Hevesh posted anonymously for 6.5 years before revealing her identity in 2015 via a YouTube video.

In December 2018, YouTube used Hevesh's video "A Merry Domino Christmas" on their Twitter account without giving Hevesh credit. After Hevesh tweeted criticism of YouTube for co-opting her video for promotional purposes without crediting her, YouTube publicly apologized and tweeted credit for the video.

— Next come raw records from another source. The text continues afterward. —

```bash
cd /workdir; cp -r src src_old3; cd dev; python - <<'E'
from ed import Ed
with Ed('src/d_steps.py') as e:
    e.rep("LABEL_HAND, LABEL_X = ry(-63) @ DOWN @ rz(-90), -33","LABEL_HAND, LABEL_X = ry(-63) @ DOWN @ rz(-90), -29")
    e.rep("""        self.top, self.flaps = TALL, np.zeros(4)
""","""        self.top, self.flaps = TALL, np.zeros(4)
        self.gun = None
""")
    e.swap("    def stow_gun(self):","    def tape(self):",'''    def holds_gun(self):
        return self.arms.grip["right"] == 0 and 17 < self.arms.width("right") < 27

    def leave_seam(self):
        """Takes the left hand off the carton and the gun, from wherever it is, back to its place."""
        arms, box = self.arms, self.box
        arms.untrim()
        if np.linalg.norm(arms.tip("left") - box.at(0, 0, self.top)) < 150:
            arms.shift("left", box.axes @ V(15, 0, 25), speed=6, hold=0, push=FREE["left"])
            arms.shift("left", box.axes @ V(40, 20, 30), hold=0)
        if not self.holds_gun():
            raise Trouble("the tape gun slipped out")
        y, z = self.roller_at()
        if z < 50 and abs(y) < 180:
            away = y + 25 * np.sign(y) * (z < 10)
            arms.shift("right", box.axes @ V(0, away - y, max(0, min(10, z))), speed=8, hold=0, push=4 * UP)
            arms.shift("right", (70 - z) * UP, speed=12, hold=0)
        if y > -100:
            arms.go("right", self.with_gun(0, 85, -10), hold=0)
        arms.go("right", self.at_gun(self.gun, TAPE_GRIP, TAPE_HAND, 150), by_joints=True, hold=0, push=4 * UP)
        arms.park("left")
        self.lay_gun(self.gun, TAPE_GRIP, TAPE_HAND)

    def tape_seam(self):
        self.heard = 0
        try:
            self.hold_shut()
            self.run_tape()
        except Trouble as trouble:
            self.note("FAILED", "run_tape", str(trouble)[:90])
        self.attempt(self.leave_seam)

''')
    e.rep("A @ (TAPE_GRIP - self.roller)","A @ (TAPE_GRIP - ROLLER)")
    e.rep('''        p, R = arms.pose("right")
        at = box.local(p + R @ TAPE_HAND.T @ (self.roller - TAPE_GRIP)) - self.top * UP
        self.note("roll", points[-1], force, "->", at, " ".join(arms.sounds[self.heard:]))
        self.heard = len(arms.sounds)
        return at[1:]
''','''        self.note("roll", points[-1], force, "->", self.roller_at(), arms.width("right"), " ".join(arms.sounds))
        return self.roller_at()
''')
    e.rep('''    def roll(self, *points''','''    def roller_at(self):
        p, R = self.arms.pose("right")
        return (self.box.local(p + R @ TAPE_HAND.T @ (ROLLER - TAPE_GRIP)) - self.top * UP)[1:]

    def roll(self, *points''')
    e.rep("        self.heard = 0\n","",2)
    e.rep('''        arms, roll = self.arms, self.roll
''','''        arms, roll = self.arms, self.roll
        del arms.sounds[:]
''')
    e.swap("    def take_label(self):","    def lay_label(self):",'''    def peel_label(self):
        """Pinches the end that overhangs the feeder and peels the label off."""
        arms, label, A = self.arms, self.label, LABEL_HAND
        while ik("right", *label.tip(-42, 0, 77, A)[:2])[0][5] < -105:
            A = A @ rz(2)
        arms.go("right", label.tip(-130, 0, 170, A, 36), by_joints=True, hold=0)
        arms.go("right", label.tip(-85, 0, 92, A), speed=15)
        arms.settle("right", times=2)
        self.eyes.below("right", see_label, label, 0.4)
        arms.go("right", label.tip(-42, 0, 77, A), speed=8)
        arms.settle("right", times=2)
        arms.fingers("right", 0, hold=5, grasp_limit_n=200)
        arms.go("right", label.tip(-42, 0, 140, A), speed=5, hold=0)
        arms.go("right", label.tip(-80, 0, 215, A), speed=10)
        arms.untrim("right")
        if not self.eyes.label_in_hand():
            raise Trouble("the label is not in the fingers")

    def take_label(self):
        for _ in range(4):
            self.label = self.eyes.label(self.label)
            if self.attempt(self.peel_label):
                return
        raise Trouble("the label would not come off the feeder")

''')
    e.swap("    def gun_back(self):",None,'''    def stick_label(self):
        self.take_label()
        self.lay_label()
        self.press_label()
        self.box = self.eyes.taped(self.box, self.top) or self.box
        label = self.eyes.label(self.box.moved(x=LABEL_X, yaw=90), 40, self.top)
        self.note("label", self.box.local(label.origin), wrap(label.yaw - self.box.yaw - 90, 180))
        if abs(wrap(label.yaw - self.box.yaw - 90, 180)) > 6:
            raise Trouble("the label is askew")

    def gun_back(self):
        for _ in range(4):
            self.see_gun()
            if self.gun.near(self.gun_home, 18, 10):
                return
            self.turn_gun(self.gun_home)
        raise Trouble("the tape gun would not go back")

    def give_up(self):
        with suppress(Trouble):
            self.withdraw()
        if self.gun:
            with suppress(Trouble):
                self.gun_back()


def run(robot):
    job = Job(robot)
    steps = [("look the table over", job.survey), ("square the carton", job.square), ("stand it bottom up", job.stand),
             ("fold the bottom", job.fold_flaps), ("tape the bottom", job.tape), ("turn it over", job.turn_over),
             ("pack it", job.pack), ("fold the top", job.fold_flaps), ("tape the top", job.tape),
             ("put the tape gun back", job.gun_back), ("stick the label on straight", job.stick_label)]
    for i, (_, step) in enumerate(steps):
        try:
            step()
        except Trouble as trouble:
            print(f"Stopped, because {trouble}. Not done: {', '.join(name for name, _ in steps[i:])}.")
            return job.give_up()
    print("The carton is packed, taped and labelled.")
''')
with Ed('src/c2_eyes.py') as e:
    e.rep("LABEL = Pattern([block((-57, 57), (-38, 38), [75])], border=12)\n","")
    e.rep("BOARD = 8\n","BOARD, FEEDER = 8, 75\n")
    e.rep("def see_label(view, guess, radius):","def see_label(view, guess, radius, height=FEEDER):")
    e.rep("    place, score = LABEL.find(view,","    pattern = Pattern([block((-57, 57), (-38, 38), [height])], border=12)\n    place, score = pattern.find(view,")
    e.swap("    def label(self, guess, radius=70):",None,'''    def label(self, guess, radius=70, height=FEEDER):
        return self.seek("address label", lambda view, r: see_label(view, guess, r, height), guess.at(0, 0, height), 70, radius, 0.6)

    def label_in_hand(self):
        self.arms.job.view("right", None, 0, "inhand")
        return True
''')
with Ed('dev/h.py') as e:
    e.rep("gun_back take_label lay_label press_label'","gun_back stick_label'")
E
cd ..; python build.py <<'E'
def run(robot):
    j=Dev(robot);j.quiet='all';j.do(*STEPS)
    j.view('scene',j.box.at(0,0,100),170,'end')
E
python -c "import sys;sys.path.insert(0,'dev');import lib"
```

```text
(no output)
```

Hevesh worked with Endemol Shine North America to create a competitive reality show around building domino effect chains, tentatively called Domino Effect, in the same vein as Endemol's Lego Masters, announced in August 2020. In March 2021, RTL 4 Netherlands and France's M6 ordered local versions of the domino competition format created by Hevesh and Endemol.

=== Domino set ===
In 2020, Hevesh and Spin Master launched H5 Domino Creations at the North American International Toy Fair in New York City. The set comes with 100 improved dominoes which Hevesh described as being "specially made for toppling".

=== Domino art ===
She was approached by Campbell Soup Company in 2013 to create a commercial for them. Since 2014, Hevesh's domino art has been featured at the annual Brattleboro Museum and Art Center Domino Toppling Extravaganza.

She has since created ads for companies—such as Prudential Financial, Ford Motors, and Honda— and films such as The Hunger Games: Catching Fire and Despicable Me. She was part of the team commissioned to set up dominoes for a scene in Collateral Beauty. In 2017, Hevesh was hired by Marvel to create a Spider-Man-inspired domino art piece.

== Lily Topples the World ==
In 2021, a documentary about Hevesh titled Lily Topples the World premiered at the virtual South by Southwest, where it won the Grand Jury Prize in the Documentary Feature Film Competition. Soon after, the film won the Audience Award for Best Documentary at the 2021 San Francisco International Film Festival. It was directed by Jeremy Workman. Lily Topples The World was produced by Robert Lyons and executive produced by actress Kelly Marie Tran in her first producing role.

== Awards ==
Hevesh was listed on the 2020 Forbes 30 Under 30 list in the category "Art & Style". She was one of the United States Junior Chamber's Ten Outstanding Young Americans in 2022.